Published On : 5 juillet 2019 |Last Updated : 6 juillet 2019 |1756 words|7,4 min read|4 Commentaires on Résister à la canicule sans climatisation|

La canicule est un événement climatique dont la définition varie en fonction des pays, mais qu’on peut synthétiser en une anomalie thermique durant plusieurs jours, au cours desquels la température diurne dépasse 30 °C et la température nocturne ne descend pas sous 15 à 20 °C. En effet, si humains et végétaux sont capables de supporter des hautes températures en journée, les hautes températures de nuit sont bien plus éprouvantes, empêchant les végétaux de reconstituer leur réserves d’eau et les humains de trouver un repos de qualité. Prolongé sur plusieurs jours, l’épuisement s’accumule, et les soucis de santé avec lui. La solution classique est alors d’installer des climatisations, afin d’abaisser la température des logements, mais ces solutions sont coûteuses, très gourmandes en énergie, et l’on prévoit pour les années à venir des augmentations substantielles de la consommation électrique l’été, liées au réchauffement climatique, qui ne feraient donc que l’entretenir. Nous proposons ici une solution d’appoint plus simple, moins coûteuse, et moins consommatrice d’électricité, pour mieux supporter les fortes chaleurs en intérieur.

#Comprendre le problème

Le corps humain a une température moyenne d’environ 37 °C, la surface de la peau ayant des températures comprises entre 28 et 40 °C suivant les régions. Naïvement, on pourrait croire qu’une température extérieure de 37 °C serait confortable pour l’humain, le corps se trouvant ainsi en équilibre thermique avec son milieu. Pourtant, l’inconfort thermique peut apparaître dès 25 °C, ce qui indique que le corps humain est un radiateur qui émet de la chaleur en permanence, et qui doit donc constamment l’évacuer vers l’extérieur.

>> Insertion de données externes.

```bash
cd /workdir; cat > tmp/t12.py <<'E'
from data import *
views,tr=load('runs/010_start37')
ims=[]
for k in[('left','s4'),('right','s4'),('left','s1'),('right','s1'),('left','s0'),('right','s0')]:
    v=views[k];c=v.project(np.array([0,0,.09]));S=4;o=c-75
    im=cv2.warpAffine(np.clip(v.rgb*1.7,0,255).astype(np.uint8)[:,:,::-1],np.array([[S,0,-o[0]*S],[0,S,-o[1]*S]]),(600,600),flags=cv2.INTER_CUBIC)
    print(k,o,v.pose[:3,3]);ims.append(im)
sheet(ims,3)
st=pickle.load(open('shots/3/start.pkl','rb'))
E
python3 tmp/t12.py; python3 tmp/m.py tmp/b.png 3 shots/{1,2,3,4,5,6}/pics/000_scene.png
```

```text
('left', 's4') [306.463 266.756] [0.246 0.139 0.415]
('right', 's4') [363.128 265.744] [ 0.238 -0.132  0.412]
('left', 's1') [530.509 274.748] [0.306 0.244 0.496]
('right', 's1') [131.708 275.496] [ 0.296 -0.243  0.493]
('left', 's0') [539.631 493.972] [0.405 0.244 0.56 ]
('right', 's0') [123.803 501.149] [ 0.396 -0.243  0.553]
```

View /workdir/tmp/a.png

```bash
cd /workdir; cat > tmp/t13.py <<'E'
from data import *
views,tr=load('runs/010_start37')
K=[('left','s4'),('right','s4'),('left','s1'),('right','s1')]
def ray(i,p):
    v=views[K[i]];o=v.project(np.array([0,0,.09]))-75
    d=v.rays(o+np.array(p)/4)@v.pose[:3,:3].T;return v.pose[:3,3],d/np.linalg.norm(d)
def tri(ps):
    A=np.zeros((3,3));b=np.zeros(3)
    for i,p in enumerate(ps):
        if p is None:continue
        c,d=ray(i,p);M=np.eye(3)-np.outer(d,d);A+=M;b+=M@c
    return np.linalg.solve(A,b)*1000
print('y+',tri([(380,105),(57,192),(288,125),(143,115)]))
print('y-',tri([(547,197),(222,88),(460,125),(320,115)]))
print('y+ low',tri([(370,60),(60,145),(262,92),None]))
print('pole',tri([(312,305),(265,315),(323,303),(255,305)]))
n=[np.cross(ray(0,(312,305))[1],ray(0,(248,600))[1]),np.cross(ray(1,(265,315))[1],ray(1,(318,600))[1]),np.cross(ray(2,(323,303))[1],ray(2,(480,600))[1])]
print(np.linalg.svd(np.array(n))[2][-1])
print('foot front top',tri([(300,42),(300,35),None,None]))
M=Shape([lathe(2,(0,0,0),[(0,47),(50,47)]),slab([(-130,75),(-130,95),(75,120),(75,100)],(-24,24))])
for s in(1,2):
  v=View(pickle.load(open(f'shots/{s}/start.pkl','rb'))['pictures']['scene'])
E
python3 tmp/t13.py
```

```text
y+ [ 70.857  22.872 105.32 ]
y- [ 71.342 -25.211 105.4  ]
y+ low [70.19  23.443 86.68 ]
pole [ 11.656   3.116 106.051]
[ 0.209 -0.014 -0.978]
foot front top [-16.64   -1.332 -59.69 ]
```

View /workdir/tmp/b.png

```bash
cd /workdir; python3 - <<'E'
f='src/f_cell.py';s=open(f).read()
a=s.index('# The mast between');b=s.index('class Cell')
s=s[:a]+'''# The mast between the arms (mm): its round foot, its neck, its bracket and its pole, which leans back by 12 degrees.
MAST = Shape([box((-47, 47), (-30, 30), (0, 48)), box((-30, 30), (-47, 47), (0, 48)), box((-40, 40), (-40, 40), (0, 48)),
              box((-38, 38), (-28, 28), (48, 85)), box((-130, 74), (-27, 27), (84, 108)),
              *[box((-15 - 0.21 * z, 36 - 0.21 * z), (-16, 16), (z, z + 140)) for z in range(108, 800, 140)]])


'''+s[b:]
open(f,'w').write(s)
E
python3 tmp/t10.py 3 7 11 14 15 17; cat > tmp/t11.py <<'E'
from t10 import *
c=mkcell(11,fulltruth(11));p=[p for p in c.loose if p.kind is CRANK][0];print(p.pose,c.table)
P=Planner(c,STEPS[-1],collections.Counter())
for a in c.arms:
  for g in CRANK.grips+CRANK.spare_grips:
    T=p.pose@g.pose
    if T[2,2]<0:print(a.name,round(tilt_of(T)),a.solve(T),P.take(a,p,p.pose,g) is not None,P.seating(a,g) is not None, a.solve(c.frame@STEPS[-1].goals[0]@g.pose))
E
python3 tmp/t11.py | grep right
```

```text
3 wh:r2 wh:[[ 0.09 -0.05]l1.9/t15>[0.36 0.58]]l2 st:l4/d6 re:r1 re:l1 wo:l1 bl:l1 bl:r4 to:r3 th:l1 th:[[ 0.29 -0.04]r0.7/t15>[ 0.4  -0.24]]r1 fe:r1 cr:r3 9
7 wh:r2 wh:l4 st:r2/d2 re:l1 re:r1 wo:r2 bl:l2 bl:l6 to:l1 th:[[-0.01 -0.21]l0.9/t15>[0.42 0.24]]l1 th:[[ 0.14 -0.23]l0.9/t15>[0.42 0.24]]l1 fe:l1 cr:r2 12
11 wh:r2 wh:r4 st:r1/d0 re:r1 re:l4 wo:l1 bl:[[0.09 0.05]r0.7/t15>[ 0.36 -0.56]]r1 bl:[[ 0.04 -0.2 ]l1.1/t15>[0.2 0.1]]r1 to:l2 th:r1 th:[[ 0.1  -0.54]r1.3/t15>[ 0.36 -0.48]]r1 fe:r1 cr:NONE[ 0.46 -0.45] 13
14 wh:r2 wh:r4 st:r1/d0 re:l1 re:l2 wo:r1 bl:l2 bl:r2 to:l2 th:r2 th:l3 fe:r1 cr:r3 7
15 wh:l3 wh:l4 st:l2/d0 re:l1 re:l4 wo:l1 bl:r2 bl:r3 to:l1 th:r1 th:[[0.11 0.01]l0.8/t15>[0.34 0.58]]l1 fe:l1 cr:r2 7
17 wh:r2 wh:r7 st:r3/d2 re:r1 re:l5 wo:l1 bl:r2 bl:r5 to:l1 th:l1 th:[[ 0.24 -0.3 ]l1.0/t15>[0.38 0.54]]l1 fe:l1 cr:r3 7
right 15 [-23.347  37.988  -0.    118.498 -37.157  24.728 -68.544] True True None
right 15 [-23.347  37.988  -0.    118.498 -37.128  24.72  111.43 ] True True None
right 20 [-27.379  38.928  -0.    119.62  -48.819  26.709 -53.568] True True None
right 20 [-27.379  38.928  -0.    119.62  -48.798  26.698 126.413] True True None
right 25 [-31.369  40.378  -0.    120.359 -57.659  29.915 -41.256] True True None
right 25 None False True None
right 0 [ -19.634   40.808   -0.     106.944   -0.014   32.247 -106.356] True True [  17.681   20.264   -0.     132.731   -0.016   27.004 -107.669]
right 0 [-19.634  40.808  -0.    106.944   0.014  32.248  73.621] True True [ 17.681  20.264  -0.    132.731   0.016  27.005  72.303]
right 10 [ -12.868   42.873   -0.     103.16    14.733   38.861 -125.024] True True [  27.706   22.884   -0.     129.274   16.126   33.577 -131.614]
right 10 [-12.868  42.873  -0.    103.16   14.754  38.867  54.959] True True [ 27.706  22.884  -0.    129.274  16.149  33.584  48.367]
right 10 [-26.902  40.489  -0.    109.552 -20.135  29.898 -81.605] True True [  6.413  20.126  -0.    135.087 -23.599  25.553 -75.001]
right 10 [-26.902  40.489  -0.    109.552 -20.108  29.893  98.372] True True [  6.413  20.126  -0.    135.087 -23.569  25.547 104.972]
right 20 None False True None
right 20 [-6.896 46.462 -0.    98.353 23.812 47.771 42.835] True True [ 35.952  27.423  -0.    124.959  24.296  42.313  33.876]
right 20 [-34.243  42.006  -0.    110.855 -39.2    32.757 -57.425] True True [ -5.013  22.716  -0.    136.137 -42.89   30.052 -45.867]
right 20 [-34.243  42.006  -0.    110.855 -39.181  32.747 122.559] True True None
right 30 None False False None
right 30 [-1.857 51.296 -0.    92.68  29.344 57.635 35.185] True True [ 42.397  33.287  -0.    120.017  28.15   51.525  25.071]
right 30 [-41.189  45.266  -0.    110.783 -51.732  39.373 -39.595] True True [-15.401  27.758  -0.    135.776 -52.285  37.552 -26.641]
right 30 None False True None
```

Les transferts de chaleur se font toujours du corps le plus chaud vers le corps le plus froid (la chaleur, comme l’électricité ou la matière « descend » les potentiels). Le corps humain dissipe donc sa chaleur dans l’atmosphère, tant que celle-ci est plus froide que lui. Cependant, l’air est un isolant thermique qui possède également une faible capacité à stocker de la chaleur («  masse thermique »). Il y a donc peu d’échanges thermiques entre l’air au repos (sans vent) et le corps humain, et une simple brise à 4,5 km/h suffit à doubler leur intensité. Dès que la température de l’air grimpe au dessus de 37 °C, le sens des échanges thermiques s’inverse, et c’est l’air qui réchauffe le corps, alors que celui-ci a toujours un excédent de chaleur à évacuer.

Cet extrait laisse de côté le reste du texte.